A growing number of phones now come with camera apps that are packed with options and settings — all in place to help you get the perfect shot every time. While you might be content to just point-and-shoot your way around, it’s worth at least knowing what these extra features can do, just in case you need to make use of them: They might be the difference between a memorable shot and an unusable one.
Of course with so many different handsets out there, we can’t give you instructions specific to your particular handset, but we can guide you through some of the features and settings that you’re most likely to come across (you might find your phone uses slightly different labels and terms to ours). In most cases, you’ll need to look for a Pro or Advanced mode inside the camera app before all the available settings will appear.
Found on most phone cameras now, even at the budget end, High Dynamic Range or HDR will balance out the darkest and lightest areas of a photo — you won’t have to choose between details in the clouds in the sky and details in the trees on the ground, because you’ll be able to have both (the same technology is deployed on many phone screens to keep Netflix looking well balanced). HDR is usually enabled by default on most phones, because most of the time you’re going to need it, but if you think it’s working too aggressively or you want to experiment, then you can usually disable it with a tap.
The ISO setting (International Organisation of Standardization, if you were wondering) is the first of three settings that work in tandem to control shot exposure — basically how much light gets in. Increasing the exposure allows in more light (as with night mode shots), but can also introduce more noise. Increase the ISO to increase the camera’s sensitivity to light, but make sure you’re keeping the phone still when taking photos; or decrease it if you want a grainier, grungier look. It’s a setting that’s often left on automatic, but some phones let you adjust it manually, and you can get some decent artistic effects as a result.
Aperture or F-Stop
The second of three settings contributing to the exposure of a shot, or the amount of light captured. The f-stop shows the aperture size, or how wide the camera lens opens, and the smaller the f-stop, the wider the aperture (so the more light gets in) — it’s not on the newest Samsung handsets, but the Galaxy series has previously offered a dual aperture mode, switching between f/1.5 for dark conditions and f/2.4 for better focus and clarity in bright conditions. On digital cameras, a wider aperture (smaller f-stop) can also be used for a shallow depth of field effect, though phones tend to use different techniques for this.

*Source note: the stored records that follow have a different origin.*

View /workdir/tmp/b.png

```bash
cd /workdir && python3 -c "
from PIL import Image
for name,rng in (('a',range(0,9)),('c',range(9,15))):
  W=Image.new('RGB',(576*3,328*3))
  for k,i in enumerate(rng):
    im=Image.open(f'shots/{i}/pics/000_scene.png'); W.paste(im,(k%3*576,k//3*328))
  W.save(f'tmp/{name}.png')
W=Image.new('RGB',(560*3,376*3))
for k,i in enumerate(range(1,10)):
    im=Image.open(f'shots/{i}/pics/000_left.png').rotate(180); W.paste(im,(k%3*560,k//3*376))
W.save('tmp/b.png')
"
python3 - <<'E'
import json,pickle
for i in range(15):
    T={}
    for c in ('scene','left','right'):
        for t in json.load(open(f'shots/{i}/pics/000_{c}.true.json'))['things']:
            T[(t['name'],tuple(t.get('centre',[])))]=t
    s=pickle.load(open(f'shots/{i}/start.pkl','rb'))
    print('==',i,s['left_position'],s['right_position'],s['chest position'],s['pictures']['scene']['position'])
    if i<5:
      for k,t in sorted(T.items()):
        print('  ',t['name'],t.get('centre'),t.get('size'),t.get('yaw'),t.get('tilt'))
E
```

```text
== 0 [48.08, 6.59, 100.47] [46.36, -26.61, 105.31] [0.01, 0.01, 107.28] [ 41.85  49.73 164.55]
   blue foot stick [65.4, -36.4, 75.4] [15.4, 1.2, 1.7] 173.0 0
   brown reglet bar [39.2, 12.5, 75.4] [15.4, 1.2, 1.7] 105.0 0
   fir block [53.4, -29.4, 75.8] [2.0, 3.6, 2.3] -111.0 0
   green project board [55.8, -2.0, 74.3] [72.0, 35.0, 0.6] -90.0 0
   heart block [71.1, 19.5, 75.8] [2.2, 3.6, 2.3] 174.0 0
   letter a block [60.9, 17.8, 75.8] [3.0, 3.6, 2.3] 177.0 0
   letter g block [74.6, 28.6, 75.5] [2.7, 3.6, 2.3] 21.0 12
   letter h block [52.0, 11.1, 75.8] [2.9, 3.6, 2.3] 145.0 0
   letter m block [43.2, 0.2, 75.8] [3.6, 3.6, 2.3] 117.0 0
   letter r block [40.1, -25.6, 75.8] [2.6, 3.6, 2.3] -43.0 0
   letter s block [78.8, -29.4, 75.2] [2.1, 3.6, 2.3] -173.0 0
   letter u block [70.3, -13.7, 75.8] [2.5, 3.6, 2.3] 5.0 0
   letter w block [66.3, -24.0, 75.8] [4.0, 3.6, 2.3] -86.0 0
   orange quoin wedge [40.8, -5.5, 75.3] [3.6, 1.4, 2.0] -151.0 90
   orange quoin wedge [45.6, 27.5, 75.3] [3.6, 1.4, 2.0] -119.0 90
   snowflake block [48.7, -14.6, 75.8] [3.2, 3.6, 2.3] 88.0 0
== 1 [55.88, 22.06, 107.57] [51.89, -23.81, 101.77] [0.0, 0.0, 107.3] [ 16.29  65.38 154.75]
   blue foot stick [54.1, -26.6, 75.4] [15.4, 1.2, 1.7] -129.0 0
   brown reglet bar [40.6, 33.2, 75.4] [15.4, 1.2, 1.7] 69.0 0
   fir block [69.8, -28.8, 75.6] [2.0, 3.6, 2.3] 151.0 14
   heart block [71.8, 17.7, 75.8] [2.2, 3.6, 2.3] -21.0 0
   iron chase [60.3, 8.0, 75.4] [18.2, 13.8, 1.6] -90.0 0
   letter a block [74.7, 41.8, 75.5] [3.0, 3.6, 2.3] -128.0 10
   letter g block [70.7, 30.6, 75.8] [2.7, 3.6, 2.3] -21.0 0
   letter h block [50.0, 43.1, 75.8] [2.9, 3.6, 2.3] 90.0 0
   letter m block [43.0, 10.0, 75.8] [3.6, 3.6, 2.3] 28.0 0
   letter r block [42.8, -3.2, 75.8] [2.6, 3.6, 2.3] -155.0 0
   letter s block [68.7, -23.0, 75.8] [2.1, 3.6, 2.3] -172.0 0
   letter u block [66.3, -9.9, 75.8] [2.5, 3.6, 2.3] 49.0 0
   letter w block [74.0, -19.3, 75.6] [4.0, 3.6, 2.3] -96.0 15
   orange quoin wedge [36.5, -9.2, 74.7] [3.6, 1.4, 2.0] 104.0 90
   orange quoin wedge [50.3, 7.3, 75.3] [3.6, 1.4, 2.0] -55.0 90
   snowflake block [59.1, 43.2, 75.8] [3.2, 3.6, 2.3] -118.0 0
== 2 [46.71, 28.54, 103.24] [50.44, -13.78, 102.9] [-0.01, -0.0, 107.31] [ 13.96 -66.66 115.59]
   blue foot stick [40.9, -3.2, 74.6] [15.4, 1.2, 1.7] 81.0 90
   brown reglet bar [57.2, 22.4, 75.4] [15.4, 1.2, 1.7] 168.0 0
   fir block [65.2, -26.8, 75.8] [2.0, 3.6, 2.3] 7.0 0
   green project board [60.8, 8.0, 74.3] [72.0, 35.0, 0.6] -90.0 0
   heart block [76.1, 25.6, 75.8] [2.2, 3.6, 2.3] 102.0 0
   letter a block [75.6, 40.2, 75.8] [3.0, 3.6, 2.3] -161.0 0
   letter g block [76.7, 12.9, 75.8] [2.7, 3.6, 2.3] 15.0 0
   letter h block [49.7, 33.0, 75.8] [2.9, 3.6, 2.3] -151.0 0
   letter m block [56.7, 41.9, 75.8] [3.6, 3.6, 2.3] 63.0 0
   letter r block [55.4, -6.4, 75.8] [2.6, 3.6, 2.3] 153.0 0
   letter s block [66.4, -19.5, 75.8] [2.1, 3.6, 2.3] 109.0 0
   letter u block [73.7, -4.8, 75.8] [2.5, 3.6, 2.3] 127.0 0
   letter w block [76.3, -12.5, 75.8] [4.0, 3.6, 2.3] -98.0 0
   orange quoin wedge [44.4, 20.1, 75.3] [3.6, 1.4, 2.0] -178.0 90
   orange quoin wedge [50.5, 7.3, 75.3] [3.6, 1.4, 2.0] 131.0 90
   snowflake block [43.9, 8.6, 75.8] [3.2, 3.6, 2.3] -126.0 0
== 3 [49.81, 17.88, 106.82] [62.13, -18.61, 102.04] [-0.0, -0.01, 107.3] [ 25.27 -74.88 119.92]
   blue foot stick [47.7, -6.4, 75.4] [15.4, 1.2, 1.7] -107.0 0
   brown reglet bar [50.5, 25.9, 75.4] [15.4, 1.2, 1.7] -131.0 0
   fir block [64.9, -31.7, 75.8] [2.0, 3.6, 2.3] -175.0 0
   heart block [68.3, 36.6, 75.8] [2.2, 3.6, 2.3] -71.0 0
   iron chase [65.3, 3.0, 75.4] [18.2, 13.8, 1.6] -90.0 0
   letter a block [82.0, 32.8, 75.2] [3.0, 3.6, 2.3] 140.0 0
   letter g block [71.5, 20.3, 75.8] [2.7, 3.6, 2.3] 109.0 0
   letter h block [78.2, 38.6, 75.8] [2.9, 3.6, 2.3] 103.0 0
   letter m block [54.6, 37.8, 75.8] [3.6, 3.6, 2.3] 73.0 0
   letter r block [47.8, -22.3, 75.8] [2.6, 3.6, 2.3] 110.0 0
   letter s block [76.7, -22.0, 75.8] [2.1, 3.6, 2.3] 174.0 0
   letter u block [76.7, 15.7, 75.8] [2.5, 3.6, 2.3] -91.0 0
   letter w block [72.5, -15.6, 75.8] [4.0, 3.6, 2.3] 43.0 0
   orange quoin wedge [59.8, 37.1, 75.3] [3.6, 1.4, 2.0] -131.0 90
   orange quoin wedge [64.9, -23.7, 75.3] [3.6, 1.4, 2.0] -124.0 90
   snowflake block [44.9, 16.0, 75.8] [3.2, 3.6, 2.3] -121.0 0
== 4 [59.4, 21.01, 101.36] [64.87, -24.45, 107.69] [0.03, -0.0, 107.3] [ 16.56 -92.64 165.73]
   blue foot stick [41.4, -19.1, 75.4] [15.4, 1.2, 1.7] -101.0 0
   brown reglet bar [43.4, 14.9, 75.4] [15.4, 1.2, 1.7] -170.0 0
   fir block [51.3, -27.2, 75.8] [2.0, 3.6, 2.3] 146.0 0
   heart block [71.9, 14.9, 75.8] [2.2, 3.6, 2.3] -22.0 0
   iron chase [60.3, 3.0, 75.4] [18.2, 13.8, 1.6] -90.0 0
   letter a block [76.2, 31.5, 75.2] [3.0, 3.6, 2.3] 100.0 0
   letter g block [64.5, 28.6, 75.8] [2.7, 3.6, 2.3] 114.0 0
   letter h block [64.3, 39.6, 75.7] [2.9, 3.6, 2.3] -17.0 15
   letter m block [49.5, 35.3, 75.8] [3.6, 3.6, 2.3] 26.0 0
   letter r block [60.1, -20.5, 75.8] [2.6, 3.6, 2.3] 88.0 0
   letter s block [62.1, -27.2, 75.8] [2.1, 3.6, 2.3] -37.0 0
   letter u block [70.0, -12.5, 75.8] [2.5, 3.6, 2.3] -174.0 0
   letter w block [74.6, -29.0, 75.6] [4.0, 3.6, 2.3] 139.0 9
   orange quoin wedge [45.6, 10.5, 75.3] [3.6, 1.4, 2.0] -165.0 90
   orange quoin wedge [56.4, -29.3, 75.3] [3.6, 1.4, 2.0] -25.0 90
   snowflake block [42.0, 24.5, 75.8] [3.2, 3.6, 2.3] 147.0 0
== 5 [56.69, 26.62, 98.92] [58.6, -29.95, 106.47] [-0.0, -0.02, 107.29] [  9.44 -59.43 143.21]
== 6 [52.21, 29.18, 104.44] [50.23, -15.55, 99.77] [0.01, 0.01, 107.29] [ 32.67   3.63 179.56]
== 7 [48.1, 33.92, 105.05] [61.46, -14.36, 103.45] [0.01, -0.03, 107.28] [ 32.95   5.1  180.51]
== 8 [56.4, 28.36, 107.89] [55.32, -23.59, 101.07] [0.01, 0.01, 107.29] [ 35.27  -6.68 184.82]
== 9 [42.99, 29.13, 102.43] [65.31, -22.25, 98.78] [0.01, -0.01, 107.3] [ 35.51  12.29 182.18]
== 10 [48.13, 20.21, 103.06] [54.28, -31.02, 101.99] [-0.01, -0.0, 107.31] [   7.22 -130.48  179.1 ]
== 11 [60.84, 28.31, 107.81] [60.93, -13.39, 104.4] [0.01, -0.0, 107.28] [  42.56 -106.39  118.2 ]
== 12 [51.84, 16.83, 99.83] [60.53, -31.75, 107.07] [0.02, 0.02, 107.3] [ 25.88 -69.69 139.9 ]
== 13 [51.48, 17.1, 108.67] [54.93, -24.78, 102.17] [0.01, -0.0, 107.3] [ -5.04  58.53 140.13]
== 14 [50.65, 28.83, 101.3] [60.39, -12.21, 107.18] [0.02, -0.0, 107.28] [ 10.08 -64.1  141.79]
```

The third of three settings controlling exposure, or how much light hits the camera lens, shutter speed is exactly what it sounds like — how long the shutter stays open for. You’ll notice that many night modes make use of a longer shutter speed to allow more light into the lens, and you’ll notice that these same night modes ask you to keep the camera very still: a longer shutter speed means more likelihood of blur being introduced into shots, if the subjects (or the camera) move around. If your smartphone camera lets you adjust shutter speed manually, you can get creative with it to introduce intentional blurs.
Exposure Value (or Exposure Compensation)
Some cameras come with an EV or exposure value setting, which combines the f-stop number and the shutter speed together in one option (you’ll typically see the f-stop number as you adjust it) — again, this is used to control the amount of light that’s let into the camera lens, so move it in one direction for darker shots and in the other direction for lighter shots (the button might actually be labelled with plus and minus symbols). Like all of these settings, it’s a term borrowed from actual cameras, though the versions of these technologies that you get on your smartphone are going to be simplified.
If the colours you’re seeing in your phone pictures aren’t the colours you’re seeing in the real world, then you might need to make some adjustments to the white balance (WB). In simple terms, different lighting can confuse your phone’s camera as to what it’s actually seeing, producing a colour cast, and so you may need to reset what it’s idea of white actually is: As you do this, the other colours will adjust to match. This is often set in K or Kelvin, a unit of measurement for temperature — as you make adjustments inside the camera app, you should see the scene go cooler or warmer in terms of the colours used.
Should you see an AF (auto-focus) or MF (manual focus) setting inside your camera app, this can be used to control the point of focus in a scene: Many phones also let you tap on the scene and the subject inside the viewfinder to set focus, but with this manual setting you can adjust it more precisely if needed. It can come in handy for close-up shots, or shots where you want the background blurred but the foreground sharp (or vice versa), though the built-in auto-focus will work fine for most of your snaps. This is usually measured in mm or millimetres, to match the lens configurations on digital cameras.
Save as RAW
Phones with more advanced cameras may well give you the option to save images in RAW format, which is useful if you’re planning some heavy duty image editing afterwards. RAW format saves much more information about a shot, and applies minimal compression (so these pictures take up more room on your phone) — when you move the pictures to your computer, you can apply your own tweaks to saturation, contrast, colour, sharpness and so on, rather than relying on the automatic compression options applied when your phone creates a standard JPEG (which can still be edited, just not to the same extent or detail).